Echar la culpa al otro es muy común, especialmente en las personas con escasa madurez emocional e intelectual, que no entienden que errar es humano. Que no saben que se mejora asumiendo y entendiendo los fracasos.
Pues, no. Para el inmaduro, si es ególatra y centro del mundo, el error es nefasto: “Yo hice todo bien. Tú eres culpable y también el vecino, y el de más allá… Todos tienen defectos, menos yo. Yo soy perfecto. Poseo la verdad. Los demás son tontos, malos y mediocres”.
Cargar la responsabilidad en el otro, también tiene raíces históricas. En la Colonia, la mayor parte de la población fue tratada como inferior. No podía pensar y había que protegerla. Allí una de las fuentes del paternalismo.
El resultado es que hasta hoy tenemos mentes colonizadas. Somos dogmáticos, inseguros y nos es difícil crear pensamiento propio. Si somos intelectuales, nos aprendemos de memoria las frases de autores famosos, para aparecer inteligentes, en cualquier reunión con otros “inteligentes”. Tenemos escasa capacidad crítica, y casi nula autocrítica.
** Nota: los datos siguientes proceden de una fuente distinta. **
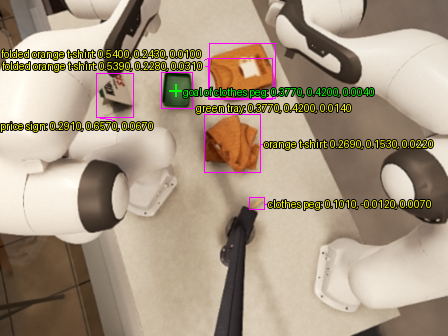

No obstante, en política, echar la culpa a los demás es una vieja y mañosa práctica para sostenerse en el poder creando cortinas de humo que impiden ver la realidad a los gobernados. Muchos líderes latinoamericanos nunca tienen errores. Sus gobiernos se descalabran, pero se justifican inculpando a la prensa, al comercio internacional, a la conspiración de las derechas y, lo más trillado, al imperialismo. Ciertamente que algunas de esas causas podrían explicar algo de la crisis, pero parte. Con las cortinas se invisibiliza su gestión.
A estas alturas, es dramático escuchar a connotados líderes y lideresas del populismo de izquierdas del siglo XXI, como los de Brasil o Bolivia, protagonistas en estos días, denunciando conspiraciones continentales, desestabilización de la democracia, conjura del imperialismo, justo cuando sus trapos sucios están siendo sacados al sol. Y su ineficiencia, corrupción y derroche comienzan a ser percibidos por la población, que no es tonta ni manipulada, como lo manifiestan entre líneas, sueltos de lengua, los acorralados populistas.
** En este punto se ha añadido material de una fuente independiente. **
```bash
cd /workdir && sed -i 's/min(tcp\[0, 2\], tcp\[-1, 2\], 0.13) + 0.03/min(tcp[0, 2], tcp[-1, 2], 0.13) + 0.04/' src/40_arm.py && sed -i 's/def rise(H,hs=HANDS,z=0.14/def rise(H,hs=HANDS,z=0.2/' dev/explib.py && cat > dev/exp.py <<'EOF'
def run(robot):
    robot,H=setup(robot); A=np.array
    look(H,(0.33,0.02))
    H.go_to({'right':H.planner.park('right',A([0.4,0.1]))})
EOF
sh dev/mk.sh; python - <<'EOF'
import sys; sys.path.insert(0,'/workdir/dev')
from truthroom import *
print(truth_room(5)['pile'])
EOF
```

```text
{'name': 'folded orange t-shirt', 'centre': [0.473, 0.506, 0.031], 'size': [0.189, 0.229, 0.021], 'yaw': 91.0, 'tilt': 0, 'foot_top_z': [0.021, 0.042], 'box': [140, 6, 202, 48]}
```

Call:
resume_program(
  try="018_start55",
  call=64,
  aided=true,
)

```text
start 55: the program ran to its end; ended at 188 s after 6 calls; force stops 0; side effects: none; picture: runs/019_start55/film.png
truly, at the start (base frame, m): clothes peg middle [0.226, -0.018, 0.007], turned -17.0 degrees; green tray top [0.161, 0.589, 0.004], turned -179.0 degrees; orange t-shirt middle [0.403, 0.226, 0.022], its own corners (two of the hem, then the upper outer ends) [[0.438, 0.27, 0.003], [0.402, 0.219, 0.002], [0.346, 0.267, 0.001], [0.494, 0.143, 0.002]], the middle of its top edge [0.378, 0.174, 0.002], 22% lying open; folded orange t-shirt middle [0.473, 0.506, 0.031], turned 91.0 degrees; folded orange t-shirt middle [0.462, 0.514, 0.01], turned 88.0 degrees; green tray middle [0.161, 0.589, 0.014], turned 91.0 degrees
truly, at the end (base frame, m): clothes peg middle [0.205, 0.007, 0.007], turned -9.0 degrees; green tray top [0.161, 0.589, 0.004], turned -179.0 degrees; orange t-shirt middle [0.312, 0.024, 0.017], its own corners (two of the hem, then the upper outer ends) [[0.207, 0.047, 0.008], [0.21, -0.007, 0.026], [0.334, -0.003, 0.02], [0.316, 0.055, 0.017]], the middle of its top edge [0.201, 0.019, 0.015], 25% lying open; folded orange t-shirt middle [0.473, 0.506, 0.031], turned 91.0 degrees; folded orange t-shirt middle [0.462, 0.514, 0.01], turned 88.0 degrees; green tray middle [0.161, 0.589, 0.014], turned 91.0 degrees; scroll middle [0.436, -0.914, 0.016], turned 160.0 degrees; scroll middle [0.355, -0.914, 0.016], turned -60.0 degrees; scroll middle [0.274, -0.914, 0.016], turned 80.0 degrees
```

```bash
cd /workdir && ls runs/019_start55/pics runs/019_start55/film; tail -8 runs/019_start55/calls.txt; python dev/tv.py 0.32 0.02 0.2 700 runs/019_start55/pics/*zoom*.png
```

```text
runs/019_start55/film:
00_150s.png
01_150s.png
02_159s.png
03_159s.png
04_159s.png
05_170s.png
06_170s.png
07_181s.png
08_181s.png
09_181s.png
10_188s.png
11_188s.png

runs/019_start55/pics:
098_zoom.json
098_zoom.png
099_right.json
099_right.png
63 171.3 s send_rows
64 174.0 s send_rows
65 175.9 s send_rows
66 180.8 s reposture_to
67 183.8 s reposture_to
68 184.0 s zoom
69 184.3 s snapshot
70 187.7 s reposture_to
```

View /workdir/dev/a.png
Si es impresentable el discurso de estos dirigentes, es trágico escuchar las justificaciones de sus seguidores, sobre todo de los más informados, de los “intelectuales”. No hay más ciego que el que no quiere ver, dice la sabiduría popular. ¿Pero por qué no quieren ver? Hay cegueras por inmadurez intelectual y emocional; hay dogmatismo e incapacidad crítica y autocrítica; hay pragmatismo: “el fin justifica los medios”; pero también hay cegueras por intereses: consultorías, altos empleos, becas, contratos y poder.
Pero, hoy los populistas ya no pueden hablar tan duro contra el imperio, cuando el hermano mayor, Cuba, vive un romance con el Tío Sam. ¡Patético!